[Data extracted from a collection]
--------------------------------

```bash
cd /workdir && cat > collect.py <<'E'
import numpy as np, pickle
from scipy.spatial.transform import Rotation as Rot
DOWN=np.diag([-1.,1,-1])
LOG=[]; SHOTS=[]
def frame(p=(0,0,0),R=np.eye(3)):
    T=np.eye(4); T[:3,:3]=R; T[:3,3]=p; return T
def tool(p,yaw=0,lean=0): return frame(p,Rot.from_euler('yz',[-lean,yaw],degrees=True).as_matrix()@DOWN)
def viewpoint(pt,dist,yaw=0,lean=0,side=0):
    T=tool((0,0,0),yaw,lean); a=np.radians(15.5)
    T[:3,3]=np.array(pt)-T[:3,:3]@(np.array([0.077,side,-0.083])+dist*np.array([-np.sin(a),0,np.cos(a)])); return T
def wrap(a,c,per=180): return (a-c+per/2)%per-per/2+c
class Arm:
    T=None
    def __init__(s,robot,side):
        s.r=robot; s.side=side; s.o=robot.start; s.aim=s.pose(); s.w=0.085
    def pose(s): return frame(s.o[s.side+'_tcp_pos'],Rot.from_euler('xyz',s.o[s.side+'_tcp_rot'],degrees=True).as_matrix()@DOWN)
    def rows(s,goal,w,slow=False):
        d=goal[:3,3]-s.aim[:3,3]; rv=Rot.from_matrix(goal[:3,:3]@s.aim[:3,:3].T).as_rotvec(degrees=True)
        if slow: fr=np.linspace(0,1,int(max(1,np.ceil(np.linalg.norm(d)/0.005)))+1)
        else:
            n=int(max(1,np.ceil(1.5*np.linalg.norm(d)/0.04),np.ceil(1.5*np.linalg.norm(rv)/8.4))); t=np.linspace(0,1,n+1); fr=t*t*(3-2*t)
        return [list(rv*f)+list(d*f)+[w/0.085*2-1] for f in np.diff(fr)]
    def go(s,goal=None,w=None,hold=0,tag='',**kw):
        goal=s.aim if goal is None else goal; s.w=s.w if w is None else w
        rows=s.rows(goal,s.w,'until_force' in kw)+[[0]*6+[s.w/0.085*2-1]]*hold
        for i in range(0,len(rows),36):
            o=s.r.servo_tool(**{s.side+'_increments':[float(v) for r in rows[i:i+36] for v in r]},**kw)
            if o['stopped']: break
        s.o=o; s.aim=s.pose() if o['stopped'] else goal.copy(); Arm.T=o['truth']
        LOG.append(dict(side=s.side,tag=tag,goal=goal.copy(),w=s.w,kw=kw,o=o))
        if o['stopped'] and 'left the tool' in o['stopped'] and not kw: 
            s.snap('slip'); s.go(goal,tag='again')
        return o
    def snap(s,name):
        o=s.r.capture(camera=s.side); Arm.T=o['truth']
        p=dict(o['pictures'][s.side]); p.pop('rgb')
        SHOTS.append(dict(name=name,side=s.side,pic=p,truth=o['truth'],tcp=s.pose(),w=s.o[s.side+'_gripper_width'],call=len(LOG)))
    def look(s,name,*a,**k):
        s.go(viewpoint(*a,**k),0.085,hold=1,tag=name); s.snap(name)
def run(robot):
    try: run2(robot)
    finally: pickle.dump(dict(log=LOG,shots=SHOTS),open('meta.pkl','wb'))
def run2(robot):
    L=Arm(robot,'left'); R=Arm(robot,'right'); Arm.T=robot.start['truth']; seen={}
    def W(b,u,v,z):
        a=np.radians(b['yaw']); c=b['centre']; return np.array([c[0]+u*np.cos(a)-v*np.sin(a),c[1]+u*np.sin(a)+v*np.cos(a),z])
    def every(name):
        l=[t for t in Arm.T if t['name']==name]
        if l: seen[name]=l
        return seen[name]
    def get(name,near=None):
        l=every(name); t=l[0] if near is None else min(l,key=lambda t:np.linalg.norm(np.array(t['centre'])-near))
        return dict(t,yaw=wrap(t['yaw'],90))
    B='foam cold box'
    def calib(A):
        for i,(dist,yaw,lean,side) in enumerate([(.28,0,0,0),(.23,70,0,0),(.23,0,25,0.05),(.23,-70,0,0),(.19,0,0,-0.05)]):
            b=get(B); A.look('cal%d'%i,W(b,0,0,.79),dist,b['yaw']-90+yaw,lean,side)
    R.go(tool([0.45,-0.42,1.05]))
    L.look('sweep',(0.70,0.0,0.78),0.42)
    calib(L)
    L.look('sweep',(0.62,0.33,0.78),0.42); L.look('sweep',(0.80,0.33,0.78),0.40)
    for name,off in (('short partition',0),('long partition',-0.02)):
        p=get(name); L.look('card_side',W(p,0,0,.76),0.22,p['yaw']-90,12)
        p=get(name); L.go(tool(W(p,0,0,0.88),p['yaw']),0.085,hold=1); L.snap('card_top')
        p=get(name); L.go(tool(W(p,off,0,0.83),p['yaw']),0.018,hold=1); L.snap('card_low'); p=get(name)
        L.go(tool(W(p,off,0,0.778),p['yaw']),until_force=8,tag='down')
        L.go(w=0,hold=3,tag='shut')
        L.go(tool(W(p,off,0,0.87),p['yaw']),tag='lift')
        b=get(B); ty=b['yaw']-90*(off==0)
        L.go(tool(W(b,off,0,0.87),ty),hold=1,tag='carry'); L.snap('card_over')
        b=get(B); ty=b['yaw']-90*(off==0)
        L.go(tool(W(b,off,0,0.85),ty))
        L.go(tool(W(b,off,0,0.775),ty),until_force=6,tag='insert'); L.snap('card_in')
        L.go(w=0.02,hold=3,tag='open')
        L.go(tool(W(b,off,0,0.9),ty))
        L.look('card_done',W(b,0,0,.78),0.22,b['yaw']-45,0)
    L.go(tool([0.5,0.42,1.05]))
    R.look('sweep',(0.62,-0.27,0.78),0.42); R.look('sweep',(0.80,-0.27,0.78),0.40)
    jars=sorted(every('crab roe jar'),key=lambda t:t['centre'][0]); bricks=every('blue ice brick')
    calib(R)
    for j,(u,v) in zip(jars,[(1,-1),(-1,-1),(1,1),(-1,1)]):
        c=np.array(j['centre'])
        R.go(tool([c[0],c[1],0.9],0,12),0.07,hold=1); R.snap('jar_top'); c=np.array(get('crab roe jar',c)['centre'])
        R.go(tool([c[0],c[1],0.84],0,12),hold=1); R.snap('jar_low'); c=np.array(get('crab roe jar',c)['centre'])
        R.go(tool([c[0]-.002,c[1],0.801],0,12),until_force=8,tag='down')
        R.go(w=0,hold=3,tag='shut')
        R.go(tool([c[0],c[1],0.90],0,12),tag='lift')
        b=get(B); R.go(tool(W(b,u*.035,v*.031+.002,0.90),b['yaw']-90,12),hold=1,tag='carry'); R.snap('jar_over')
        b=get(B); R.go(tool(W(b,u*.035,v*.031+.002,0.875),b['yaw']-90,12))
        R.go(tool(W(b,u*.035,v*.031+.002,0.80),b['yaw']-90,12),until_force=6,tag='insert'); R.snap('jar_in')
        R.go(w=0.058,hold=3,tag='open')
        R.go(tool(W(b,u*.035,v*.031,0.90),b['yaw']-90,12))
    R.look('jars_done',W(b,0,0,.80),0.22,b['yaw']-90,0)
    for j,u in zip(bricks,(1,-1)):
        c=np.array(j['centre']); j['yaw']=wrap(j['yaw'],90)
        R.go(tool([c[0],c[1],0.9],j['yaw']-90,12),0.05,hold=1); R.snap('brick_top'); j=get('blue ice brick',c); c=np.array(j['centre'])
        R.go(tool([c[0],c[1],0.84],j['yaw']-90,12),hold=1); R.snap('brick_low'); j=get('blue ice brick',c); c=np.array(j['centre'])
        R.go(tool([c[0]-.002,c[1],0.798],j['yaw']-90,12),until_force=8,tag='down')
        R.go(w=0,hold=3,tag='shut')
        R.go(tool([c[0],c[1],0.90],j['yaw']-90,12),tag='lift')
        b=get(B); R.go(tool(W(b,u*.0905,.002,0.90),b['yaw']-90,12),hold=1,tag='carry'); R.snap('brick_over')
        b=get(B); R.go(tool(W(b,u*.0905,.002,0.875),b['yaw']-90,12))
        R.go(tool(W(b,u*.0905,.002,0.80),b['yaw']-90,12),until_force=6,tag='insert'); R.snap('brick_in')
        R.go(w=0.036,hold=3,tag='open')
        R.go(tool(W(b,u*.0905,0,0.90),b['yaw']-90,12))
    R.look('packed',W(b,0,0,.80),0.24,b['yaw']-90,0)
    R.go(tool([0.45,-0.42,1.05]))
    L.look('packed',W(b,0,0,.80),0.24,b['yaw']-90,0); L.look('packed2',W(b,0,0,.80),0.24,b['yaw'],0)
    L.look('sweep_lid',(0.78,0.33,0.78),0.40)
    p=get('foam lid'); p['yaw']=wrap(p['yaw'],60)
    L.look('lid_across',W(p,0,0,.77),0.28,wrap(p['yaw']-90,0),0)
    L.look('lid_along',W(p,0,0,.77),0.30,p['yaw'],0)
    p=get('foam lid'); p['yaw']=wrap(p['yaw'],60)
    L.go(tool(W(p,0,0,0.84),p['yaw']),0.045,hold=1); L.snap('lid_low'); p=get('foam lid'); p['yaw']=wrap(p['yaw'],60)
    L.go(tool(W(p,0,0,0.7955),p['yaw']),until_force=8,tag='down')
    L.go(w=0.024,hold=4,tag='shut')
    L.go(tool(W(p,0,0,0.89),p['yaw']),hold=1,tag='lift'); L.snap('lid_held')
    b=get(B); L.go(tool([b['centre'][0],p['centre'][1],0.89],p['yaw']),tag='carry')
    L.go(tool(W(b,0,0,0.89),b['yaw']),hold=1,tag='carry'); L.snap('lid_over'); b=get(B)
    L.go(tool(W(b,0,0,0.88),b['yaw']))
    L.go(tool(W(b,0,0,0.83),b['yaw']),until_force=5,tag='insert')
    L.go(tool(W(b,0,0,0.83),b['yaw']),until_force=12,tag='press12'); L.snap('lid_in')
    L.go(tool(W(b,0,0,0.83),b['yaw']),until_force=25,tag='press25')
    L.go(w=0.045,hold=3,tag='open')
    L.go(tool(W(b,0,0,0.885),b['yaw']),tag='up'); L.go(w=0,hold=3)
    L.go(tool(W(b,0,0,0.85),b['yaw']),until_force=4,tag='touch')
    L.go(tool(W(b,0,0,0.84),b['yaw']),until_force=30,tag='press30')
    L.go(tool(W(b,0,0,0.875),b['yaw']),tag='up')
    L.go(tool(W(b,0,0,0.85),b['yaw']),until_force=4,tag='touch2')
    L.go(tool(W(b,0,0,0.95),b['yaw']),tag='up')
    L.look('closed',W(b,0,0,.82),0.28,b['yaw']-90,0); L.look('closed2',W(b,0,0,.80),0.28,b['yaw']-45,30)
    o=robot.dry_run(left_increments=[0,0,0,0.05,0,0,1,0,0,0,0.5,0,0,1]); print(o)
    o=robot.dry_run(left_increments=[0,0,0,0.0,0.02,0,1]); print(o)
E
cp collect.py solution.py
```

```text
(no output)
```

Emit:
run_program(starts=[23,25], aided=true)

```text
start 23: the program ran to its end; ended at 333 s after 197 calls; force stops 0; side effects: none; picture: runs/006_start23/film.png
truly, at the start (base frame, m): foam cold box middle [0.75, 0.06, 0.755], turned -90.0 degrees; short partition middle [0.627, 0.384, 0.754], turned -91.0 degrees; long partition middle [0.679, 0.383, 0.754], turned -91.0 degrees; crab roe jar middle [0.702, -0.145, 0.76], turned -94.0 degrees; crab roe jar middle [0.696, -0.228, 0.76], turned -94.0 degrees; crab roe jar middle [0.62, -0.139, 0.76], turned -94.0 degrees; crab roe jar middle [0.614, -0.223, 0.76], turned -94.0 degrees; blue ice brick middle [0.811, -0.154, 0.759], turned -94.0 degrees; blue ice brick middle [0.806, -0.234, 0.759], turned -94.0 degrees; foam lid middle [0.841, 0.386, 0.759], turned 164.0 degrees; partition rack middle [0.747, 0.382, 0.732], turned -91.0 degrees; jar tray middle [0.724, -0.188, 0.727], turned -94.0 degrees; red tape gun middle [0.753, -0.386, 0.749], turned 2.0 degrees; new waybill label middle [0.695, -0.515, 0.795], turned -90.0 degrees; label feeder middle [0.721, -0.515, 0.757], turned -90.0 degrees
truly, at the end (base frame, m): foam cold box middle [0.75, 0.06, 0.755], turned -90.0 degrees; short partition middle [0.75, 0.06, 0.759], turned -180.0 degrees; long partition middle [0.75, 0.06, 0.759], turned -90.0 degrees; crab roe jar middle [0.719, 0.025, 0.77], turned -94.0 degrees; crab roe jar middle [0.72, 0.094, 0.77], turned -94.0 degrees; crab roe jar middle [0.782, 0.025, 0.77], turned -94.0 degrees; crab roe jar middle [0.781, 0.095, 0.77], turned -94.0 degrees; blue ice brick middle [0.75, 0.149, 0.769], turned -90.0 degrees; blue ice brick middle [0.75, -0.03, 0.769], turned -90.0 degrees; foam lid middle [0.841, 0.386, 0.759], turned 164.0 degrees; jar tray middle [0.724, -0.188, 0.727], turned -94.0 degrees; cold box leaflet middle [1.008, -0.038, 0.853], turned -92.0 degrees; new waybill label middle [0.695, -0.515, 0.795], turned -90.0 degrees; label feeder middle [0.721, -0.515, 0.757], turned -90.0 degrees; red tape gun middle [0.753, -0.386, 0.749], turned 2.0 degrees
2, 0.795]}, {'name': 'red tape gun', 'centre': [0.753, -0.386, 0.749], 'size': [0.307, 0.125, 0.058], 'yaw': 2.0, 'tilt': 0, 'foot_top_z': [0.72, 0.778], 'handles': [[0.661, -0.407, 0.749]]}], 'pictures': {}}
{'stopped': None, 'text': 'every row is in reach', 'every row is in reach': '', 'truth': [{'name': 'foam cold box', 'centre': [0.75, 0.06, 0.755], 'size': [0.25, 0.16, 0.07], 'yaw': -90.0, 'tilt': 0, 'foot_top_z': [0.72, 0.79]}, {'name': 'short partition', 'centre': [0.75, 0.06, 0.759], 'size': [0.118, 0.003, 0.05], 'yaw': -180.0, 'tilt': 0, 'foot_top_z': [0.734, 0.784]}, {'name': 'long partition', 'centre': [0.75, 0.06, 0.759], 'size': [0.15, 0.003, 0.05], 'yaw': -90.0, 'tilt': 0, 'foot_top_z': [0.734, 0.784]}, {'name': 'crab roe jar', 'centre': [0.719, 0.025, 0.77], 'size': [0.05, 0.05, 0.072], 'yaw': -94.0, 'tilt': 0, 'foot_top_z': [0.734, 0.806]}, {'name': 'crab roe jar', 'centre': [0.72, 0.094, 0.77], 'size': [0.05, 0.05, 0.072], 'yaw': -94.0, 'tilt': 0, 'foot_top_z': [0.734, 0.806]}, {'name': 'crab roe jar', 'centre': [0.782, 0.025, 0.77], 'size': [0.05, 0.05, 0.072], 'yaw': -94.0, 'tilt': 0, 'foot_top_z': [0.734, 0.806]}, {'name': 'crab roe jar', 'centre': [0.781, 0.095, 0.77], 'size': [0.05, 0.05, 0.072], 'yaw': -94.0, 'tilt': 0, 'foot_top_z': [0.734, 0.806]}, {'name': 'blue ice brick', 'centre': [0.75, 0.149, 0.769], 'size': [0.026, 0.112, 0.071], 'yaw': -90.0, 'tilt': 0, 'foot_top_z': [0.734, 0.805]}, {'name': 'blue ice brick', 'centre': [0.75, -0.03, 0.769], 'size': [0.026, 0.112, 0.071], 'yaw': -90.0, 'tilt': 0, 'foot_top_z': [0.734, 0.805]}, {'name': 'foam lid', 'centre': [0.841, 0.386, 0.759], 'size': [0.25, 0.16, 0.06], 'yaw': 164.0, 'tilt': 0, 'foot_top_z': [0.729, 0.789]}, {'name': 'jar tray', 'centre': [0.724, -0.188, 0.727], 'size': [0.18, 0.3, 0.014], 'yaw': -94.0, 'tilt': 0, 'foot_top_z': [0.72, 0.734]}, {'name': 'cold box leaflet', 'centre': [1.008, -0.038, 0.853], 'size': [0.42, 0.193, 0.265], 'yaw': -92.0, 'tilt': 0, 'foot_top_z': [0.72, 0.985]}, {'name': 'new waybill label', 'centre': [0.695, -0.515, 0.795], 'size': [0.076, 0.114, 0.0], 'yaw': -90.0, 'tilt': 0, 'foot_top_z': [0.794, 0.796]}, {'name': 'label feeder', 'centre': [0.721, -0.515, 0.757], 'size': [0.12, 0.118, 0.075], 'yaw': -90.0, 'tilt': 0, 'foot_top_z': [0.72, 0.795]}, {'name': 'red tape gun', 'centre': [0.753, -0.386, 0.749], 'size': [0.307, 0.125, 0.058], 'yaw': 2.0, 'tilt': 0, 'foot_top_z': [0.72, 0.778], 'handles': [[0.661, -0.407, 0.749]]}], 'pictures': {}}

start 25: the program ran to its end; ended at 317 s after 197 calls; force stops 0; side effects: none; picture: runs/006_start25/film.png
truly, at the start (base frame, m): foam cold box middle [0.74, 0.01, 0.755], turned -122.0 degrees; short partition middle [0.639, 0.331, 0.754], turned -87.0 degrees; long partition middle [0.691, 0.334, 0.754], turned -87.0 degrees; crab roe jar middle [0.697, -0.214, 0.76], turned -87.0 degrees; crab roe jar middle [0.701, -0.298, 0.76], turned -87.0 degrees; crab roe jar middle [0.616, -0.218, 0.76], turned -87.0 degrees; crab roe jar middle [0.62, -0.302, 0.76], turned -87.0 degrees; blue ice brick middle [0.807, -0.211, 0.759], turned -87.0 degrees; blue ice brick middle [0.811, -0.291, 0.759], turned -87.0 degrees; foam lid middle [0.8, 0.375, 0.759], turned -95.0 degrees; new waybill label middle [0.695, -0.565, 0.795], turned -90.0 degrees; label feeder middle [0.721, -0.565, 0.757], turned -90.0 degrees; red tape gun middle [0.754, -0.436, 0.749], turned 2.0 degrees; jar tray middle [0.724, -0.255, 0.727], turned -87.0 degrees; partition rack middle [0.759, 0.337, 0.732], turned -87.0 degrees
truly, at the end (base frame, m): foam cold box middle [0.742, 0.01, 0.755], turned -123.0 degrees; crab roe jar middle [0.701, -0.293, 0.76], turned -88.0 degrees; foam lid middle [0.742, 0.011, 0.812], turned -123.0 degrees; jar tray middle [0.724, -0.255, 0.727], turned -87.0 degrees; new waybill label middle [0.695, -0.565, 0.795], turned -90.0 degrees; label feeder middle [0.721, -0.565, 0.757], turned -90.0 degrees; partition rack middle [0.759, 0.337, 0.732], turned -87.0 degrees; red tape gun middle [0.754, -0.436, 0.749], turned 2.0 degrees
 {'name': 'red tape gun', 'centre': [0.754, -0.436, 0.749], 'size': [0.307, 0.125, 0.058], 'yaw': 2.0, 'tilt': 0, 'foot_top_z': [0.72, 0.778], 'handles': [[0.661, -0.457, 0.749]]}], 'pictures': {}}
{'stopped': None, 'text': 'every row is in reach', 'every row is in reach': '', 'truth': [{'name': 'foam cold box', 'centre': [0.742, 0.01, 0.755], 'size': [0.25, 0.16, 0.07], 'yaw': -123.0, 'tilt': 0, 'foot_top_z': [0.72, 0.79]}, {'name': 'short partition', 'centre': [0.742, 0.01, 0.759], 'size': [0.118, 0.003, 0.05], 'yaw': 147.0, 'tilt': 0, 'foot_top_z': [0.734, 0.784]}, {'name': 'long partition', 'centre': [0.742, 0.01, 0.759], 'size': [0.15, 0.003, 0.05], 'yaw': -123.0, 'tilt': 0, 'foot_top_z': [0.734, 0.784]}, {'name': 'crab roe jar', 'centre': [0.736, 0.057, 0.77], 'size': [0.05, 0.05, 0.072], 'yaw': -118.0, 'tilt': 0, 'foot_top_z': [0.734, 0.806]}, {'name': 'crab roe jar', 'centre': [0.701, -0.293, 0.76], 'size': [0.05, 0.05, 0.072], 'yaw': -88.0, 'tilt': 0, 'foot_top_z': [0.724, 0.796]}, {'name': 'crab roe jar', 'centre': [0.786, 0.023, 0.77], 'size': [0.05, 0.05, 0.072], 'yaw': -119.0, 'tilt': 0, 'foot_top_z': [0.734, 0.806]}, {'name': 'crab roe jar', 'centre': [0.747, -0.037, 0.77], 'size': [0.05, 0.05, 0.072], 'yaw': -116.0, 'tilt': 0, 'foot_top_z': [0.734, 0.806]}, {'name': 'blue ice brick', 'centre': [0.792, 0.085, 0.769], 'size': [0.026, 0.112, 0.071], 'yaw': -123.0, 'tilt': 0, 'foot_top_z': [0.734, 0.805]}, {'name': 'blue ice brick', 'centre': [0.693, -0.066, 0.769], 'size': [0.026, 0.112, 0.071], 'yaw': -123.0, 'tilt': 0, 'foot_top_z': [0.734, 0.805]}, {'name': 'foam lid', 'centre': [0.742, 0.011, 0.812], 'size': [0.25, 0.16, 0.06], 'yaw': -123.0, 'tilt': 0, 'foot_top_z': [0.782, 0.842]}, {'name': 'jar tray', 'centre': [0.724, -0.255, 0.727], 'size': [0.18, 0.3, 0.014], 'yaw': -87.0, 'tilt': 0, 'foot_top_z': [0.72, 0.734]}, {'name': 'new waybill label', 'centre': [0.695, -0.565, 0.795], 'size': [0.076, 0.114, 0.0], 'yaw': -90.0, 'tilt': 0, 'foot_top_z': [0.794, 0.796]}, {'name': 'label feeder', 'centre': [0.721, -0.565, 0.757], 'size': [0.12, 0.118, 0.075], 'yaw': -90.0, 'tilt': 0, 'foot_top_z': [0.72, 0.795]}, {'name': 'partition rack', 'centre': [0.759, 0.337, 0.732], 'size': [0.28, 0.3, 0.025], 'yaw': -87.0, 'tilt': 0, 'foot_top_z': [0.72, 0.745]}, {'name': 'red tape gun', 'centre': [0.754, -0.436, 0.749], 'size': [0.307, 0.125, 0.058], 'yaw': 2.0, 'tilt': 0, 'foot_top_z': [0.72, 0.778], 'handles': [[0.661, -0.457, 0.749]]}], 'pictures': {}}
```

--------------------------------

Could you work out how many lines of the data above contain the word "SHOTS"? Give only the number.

3